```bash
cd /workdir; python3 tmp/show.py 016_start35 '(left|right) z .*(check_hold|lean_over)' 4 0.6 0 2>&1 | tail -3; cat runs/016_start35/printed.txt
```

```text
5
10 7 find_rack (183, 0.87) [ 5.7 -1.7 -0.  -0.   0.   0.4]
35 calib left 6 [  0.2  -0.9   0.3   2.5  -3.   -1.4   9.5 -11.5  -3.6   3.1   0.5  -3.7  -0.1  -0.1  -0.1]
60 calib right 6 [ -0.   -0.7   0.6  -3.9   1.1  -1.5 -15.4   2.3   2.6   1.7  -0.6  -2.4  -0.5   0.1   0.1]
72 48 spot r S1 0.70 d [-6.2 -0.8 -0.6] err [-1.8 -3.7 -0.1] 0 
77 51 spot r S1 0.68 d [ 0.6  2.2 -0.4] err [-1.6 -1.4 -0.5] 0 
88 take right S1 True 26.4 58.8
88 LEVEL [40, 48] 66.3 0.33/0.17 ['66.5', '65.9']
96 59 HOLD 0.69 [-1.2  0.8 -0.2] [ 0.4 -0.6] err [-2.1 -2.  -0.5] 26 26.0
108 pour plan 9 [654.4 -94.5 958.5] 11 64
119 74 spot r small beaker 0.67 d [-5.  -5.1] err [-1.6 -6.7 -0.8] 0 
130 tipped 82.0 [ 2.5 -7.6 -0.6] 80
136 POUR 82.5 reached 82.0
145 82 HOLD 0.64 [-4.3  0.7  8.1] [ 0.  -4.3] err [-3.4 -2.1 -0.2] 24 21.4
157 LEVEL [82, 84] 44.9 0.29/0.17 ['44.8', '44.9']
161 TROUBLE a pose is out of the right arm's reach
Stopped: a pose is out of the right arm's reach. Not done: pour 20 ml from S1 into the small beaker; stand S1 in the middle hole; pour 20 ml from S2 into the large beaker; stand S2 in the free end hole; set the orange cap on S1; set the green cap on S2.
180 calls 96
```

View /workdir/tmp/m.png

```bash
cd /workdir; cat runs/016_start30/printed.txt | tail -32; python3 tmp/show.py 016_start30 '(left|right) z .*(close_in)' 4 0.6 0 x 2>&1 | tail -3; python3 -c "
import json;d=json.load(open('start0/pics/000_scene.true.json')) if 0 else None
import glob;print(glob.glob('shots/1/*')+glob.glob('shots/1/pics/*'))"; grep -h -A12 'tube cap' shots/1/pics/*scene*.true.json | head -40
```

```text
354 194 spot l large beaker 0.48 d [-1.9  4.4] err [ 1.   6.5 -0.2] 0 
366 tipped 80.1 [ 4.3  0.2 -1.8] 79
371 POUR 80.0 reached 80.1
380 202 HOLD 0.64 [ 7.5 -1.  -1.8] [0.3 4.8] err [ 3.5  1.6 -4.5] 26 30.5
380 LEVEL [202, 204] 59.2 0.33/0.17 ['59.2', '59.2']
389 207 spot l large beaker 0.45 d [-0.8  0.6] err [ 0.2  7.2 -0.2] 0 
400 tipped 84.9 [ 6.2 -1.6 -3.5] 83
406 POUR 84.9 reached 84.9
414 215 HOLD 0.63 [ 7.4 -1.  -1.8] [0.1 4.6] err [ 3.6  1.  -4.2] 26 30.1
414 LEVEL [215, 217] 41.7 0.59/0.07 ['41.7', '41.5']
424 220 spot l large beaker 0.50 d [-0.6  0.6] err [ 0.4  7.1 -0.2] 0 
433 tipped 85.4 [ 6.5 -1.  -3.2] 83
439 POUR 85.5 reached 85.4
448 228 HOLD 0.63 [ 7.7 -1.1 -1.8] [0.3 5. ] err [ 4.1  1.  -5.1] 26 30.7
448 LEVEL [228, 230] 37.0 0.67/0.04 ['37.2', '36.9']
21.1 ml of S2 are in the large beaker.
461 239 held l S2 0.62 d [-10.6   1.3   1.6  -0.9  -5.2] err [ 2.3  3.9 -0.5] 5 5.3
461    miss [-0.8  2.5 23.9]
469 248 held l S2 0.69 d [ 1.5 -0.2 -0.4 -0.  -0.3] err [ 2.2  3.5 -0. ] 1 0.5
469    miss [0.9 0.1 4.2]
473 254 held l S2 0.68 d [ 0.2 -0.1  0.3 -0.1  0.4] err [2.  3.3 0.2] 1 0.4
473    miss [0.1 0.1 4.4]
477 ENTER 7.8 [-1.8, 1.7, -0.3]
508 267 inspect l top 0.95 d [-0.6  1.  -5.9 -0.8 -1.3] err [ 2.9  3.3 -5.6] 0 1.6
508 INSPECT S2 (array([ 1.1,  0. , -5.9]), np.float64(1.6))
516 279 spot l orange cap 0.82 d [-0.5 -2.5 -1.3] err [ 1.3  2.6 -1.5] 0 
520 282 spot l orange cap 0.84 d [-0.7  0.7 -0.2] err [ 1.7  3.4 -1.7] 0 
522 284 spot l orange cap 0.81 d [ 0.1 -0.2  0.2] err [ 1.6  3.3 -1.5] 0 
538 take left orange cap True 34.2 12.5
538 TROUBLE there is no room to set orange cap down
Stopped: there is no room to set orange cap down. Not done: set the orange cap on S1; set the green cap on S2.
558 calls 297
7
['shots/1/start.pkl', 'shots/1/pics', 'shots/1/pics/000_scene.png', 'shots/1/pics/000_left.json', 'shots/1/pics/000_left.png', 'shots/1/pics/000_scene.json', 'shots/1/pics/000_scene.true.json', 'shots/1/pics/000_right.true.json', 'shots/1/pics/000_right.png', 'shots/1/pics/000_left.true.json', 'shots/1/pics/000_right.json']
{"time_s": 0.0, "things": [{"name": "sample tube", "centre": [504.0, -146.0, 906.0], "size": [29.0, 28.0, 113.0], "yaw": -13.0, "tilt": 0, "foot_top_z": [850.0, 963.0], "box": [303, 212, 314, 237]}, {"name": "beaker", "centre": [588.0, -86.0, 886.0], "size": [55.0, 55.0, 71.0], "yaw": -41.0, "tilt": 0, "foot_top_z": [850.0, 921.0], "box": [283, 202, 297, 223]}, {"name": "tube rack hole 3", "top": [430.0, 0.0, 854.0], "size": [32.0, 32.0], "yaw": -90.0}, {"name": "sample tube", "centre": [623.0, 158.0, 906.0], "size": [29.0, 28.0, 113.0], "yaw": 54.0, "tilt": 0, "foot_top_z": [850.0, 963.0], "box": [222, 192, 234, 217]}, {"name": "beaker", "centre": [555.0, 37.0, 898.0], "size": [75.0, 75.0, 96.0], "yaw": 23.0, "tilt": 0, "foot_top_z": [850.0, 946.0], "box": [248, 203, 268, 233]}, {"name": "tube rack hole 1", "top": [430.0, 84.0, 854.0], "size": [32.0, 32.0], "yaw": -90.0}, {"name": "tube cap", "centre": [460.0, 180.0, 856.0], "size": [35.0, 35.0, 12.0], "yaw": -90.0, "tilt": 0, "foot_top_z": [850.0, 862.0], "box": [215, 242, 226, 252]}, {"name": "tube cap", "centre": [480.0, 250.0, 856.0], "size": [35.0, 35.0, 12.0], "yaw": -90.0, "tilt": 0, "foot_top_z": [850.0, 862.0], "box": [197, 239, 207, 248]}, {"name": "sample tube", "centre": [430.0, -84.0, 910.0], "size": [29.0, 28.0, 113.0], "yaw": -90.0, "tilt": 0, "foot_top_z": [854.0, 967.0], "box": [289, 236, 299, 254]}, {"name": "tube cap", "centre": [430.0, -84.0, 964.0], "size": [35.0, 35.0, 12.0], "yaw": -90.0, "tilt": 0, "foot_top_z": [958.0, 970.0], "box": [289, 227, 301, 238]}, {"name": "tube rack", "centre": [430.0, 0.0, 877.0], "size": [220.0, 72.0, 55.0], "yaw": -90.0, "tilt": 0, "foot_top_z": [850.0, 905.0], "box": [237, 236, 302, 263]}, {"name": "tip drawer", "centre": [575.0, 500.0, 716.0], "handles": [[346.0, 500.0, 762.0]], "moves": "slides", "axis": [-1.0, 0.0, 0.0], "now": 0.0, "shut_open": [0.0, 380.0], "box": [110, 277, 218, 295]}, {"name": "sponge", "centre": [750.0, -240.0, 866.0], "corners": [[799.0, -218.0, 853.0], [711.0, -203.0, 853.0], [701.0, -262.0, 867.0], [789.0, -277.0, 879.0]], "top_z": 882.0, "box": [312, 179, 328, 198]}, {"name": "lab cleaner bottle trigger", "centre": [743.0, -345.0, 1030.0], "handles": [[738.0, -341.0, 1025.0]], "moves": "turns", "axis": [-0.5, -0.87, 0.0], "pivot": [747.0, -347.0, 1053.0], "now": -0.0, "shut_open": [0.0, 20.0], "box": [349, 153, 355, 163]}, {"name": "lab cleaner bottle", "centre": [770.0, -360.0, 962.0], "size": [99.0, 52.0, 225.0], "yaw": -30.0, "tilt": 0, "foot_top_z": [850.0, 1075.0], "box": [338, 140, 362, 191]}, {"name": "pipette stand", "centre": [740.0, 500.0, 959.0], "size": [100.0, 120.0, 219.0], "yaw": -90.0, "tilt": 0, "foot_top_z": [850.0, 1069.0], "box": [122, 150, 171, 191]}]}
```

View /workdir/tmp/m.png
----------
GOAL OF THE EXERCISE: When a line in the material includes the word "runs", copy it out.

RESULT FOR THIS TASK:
cd /workdir; python3 tmp/show.py 016_start35 '(left|right) z .*(check_hold|lean_over)' 4 0.6 0 2>&1 | tail -3; cat runs/016_start35/printed.txt
cd /workdir; cat runs/016_start30/printed.txt | tail -32; python3 tmp/show.py 016_start30 '(left|right) z .*(close_in)' 4 0.6 0 x 2>&1 | tail -3; python3 -c "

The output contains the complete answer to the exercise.